Most notably, I’ve learned to trust myself in the life-changing realm. I had multiple abusers who told me I was stupid and lazy; I dropped out of school and made some doozy-type mistakes on the path of life. Yet, thanks to the work of integrity-seeking, I’ve begun to trust that my instincts, wants, desires, and needs are valid. Not only are they valid, but I’m in perfect harmony. Mistakes still happen, but not because I cover up or hide from the truth. Mistakes happen because I can’t control everything.
Loving myself and trusting myself is the most precious gift I can give myself in this life.
Living in integrity hasn’t made my life easier, but it’s made it more prosperous and fulfilling.

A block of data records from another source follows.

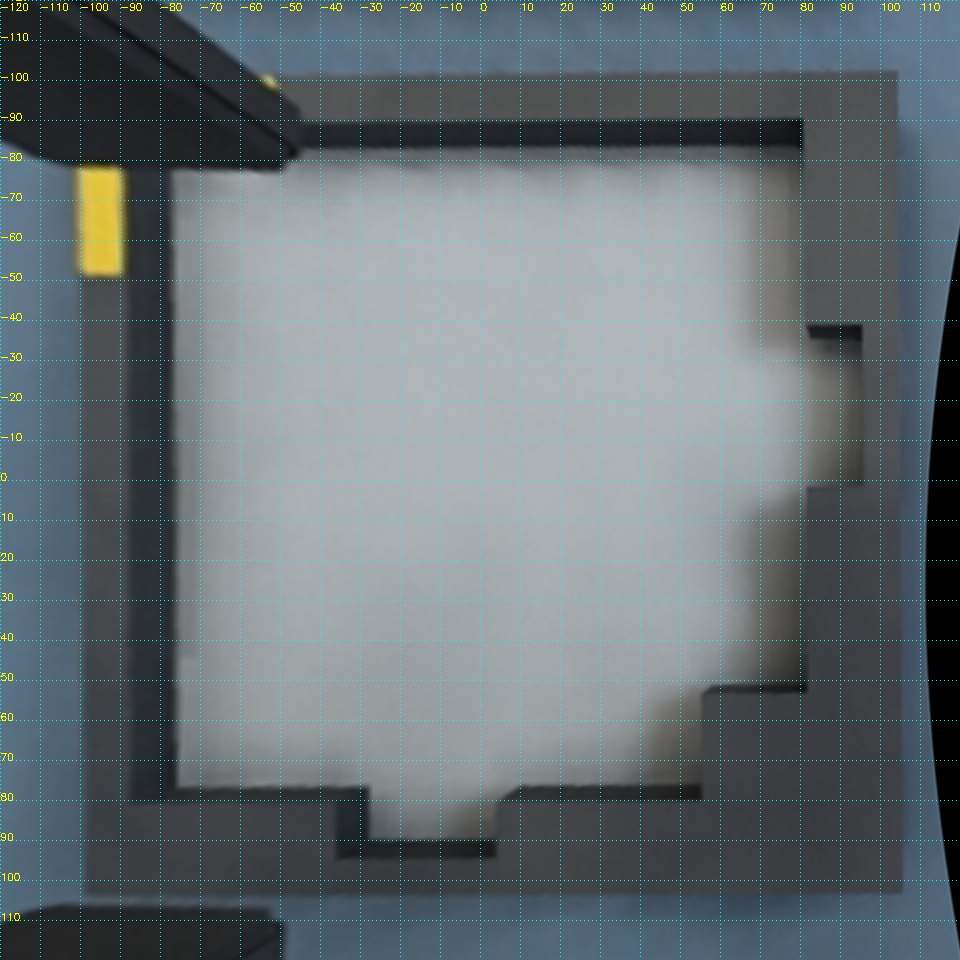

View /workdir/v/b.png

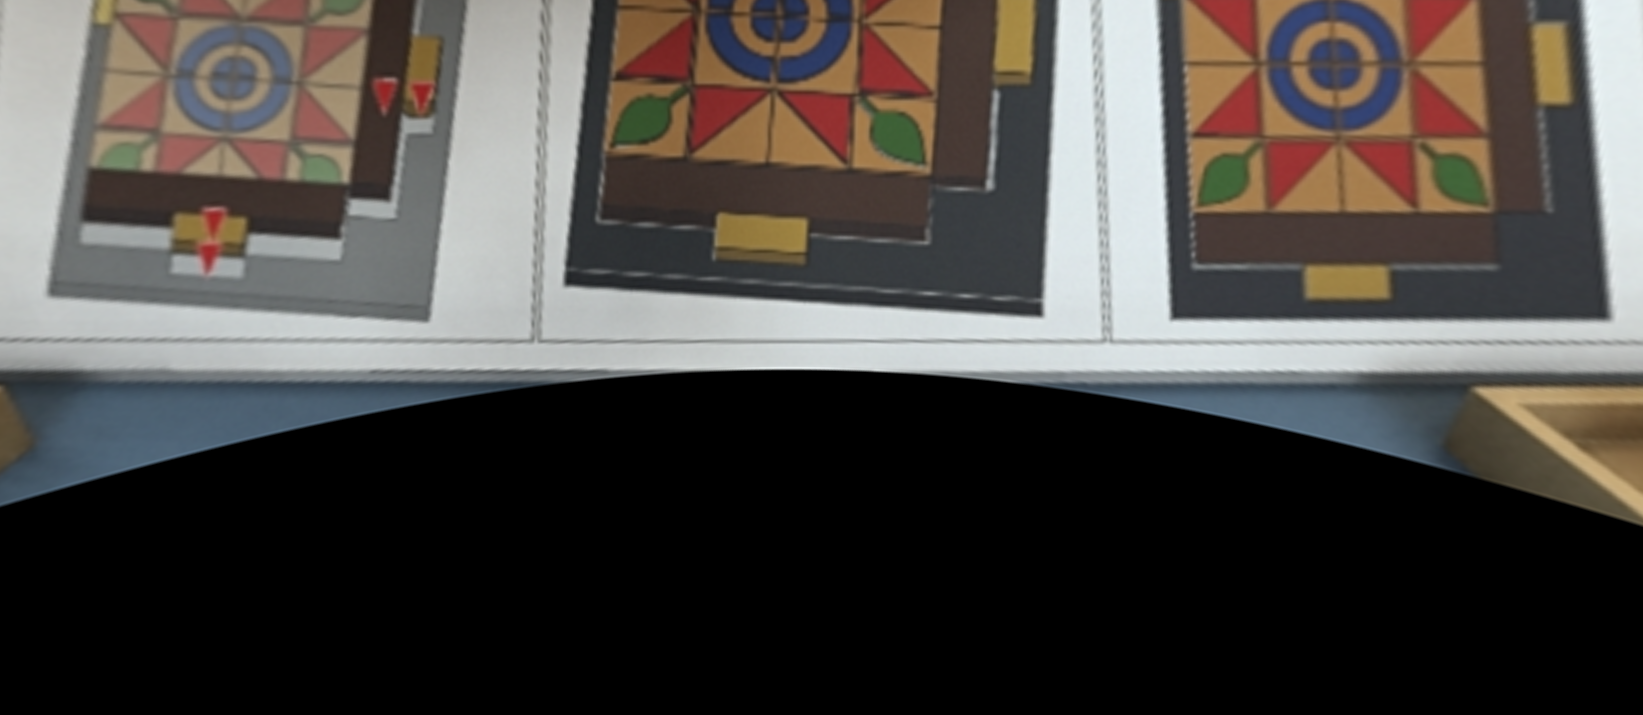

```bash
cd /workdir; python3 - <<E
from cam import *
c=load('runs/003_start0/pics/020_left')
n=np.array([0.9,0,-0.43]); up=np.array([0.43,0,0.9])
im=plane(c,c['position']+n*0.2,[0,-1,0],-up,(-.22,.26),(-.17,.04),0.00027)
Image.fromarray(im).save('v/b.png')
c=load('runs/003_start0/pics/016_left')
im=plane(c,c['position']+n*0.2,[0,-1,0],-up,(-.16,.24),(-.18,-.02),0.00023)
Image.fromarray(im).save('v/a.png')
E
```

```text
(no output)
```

My health improved, my relationships became more genuine, and I felt a sense of peace that I hadn’t known was possible. The journey wasn’t without its bumps but worth every uncomfortable moment. I learned that the cost of integrity is small compared to the price of living a lie. By telling the truth, I could align my words with my reality, and in doing so, I found a healthier life filled with meaning and true, profound moments of joy.
Works Cited
Van der Kolk, Bessel. The Body Keeps the Score: Brain, Mind, and Body in the Healing of Trauma. Penguin Books, 2015.